La gran mayoría de nosotros no somos prodigios, no somos especiales, aún si cocinamos bastante bien. Tampoco somos homogéneos: un gran asador rara vez maneja la pastelería francesa con solvencia. Mi mamá, una cocinera maravillosa, no amasa. Punto. Nunca hace pastas, ni pizzas, ni panes. Prepara unos regios ñoquis, y en épocas de hiperinflación, con tres hijos, supo sacar de la galera unas medialunas memorables, así que todos comprobamos de qué es capaz. Aun así, no es lo suyo, no quiere que lo sea. Esto es igual entre los cocineros profesionales; hayas estudiado o no, te especializás, poco a poco. Y si sos afortunado, te especializás en lo que te gusta.

No necesariamente lo que te gusta comer es lo que va a gustar cocinar. A mí, por ejemplo, me gusta mucho jugar a la repostería. Es un mundo de desafíos por el estilo de cocina que manejo –con diversos endulzantes, harinas integrales, ingredientes a veces fuera de la pastelería tradicional– lo que en sí mismo me estimula, es un desafío entretenido. Pero también tiene una belleza estética innegable. Los colores, las formas, la aptitud plástica de los dulces son únicos. Durante el último verano mi hija, que no tenía colonia ni permiso para usar pantallas durante el día, me invitaba a jugar con repostería clásica, francesa, en la cual yo incursiono poco. Mi verano no era tan calmo como el de ella, pero empezamos unas sesiones experimentales de manteca y azúcar, merengues brillosos y frangipane dorado. Se armó una serie hermosa, durante la cual fui feliz y aprendí técnicas, como pastelera amateur. ¿Cómo comensal? Me empalago de solo recordar cada uno de esos bocados perfectos, laqueados y perfumados. Paso, gracias.

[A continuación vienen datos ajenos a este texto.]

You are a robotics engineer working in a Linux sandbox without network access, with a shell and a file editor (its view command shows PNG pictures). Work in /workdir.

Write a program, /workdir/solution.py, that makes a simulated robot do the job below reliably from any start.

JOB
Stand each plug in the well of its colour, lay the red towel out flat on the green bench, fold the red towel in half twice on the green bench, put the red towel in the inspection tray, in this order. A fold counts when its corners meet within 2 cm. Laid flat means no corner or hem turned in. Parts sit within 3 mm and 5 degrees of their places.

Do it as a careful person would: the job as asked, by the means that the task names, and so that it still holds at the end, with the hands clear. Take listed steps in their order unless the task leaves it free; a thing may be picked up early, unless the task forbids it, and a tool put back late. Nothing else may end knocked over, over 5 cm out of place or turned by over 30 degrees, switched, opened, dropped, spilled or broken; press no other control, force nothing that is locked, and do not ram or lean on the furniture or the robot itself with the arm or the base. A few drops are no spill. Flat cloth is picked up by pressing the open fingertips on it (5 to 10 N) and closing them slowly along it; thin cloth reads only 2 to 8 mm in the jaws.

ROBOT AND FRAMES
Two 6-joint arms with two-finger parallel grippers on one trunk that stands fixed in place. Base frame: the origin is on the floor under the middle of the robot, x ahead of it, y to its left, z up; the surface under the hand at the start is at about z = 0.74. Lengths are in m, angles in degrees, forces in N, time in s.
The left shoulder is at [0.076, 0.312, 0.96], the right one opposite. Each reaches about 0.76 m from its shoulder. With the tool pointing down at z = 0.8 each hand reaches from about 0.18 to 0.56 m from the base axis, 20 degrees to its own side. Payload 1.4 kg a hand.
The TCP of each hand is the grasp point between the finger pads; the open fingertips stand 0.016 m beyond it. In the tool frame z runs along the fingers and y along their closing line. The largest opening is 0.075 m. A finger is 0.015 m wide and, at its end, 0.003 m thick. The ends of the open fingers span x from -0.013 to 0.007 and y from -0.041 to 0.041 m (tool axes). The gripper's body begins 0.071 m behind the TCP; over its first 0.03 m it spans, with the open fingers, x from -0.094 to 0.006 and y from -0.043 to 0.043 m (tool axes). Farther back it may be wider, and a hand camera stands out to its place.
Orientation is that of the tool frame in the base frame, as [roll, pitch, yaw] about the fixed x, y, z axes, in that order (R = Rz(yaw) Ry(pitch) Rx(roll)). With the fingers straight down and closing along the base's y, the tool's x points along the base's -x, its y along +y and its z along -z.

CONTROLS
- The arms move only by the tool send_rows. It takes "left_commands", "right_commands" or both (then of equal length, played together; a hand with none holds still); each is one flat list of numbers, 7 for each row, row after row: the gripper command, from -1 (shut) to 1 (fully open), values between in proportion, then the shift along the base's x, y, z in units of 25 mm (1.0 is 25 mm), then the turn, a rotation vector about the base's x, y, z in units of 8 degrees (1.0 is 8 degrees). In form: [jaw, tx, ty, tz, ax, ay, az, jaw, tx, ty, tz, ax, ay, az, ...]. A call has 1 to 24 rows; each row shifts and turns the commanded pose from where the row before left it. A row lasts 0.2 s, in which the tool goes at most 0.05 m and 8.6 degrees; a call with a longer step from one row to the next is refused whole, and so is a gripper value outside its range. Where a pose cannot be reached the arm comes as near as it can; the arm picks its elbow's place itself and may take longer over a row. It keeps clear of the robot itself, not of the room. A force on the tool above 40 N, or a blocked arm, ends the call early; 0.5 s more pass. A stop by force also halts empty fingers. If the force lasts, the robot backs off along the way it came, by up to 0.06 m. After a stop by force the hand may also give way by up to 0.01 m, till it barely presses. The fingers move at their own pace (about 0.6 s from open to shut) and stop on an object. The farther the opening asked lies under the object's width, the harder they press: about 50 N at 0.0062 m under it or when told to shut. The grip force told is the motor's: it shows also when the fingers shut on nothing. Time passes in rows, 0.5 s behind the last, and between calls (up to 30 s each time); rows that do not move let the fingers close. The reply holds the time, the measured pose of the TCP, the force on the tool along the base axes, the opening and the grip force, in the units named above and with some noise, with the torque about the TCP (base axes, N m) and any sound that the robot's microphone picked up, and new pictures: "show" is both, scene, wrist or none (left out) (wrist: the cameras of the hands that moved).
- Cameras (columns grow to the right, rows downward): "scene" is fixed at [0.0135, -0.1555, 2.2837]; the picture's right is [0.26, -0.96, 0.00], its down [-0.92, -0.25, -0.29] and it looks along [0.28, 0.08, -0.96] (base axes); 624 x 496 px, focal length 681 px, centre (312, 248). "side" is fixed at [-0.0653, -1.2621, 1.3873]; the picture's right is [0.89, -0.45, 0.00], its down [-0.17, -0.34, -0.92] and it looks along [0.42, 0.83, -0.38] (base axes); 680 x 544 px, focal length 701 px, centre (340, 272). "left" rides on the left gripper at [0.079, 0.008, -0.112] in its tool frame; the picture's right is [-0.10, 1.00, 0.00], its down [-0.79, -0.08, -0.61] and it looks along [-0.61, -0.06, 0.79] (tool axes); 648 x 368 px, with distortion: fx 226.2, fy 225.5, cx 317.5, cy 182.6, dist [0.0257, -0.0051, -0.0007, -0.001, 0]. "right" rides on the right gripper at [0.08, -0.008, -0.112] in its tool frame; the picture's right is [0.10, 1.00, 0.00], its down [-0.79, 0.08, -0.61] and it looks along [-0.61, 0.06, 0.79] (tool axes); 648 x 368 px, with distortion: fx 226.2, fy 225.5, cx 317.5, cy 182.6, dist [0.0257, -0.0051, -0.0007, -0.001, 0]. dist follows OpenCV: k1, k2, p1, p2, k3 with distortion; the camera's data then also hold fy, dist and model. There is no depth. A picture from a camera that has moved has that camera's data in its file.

La imagen del cocinero innato tiene su contracara: el mal cocinero incorregible. “No sabe hacer ni un huevo frito”, se dice, como si un huevo frito perfecto fuera tarea sencilla. No lo es. Demanda prueba y error, ensayos con yemas pasadas o claras desparejas. Un gran huevo frito se logra, no por fácil, sino porque lo amamos y lo deseamos lo suficiente para insistir. Lo que llamamos “buena mano” casi nunca es puro talento sino esfuerzo, dedicación, perseverancia; fenómenos que no están en la cresta de la ola, precisamente. Es comprensible: cuando matarse trabajando durante años no le da ninguna recompensa a casi nadie, es difícil que rankee alto. Hoy tenemos dibujitos en el canal estatal dedicado a los chicos que dicen casi literalmente: “¿Ir a la universidad? ¡Ya fue! Si podés ganar mucha más plata de otras formas”. En la generación de mi padre, el esfuerzo era un mandato tan incuestionable que podía aplastar cualquier entusiasmo atravesado en su camino. ¿Querías ser músico? Procedías a reprimirte y estudiar abogacía o dedicarte a la empresa familiar, a los bifes. Pero hay versiones de la perseverancia que no asesinan el deseo, todo lo contrario: son su tierra fértil. Trato de explicárselo a mi hija cuando se frustra –porque la frustración es la primera escala para bajarse del esfuerzo–, trato de recordarle cuánto practicó hasta que logró hacer una vertical perfecta, trenzarse el pelo o silbar. Le cuesta verlo. Son entrenamientos que atravesó ciega de ganas y casi no los recuerda. Ciega de ganas también prepara curd de limón ella sola o voltea panqueques en la sartén, incluso cuando es a condición de lavar los platos después. Aún cuando algo sale mal, cuando el curd se corta o la masa se quema, dedicarse íntegra a hacer algo es una forma de entrega mágica, casi sagrada. El tiempo pasa distinto mientras uno se encuentra en ese estado. Es puro presente. Cuando todo sale bien, el resultado es evanescente: se come, desaparece. No hay trofeos.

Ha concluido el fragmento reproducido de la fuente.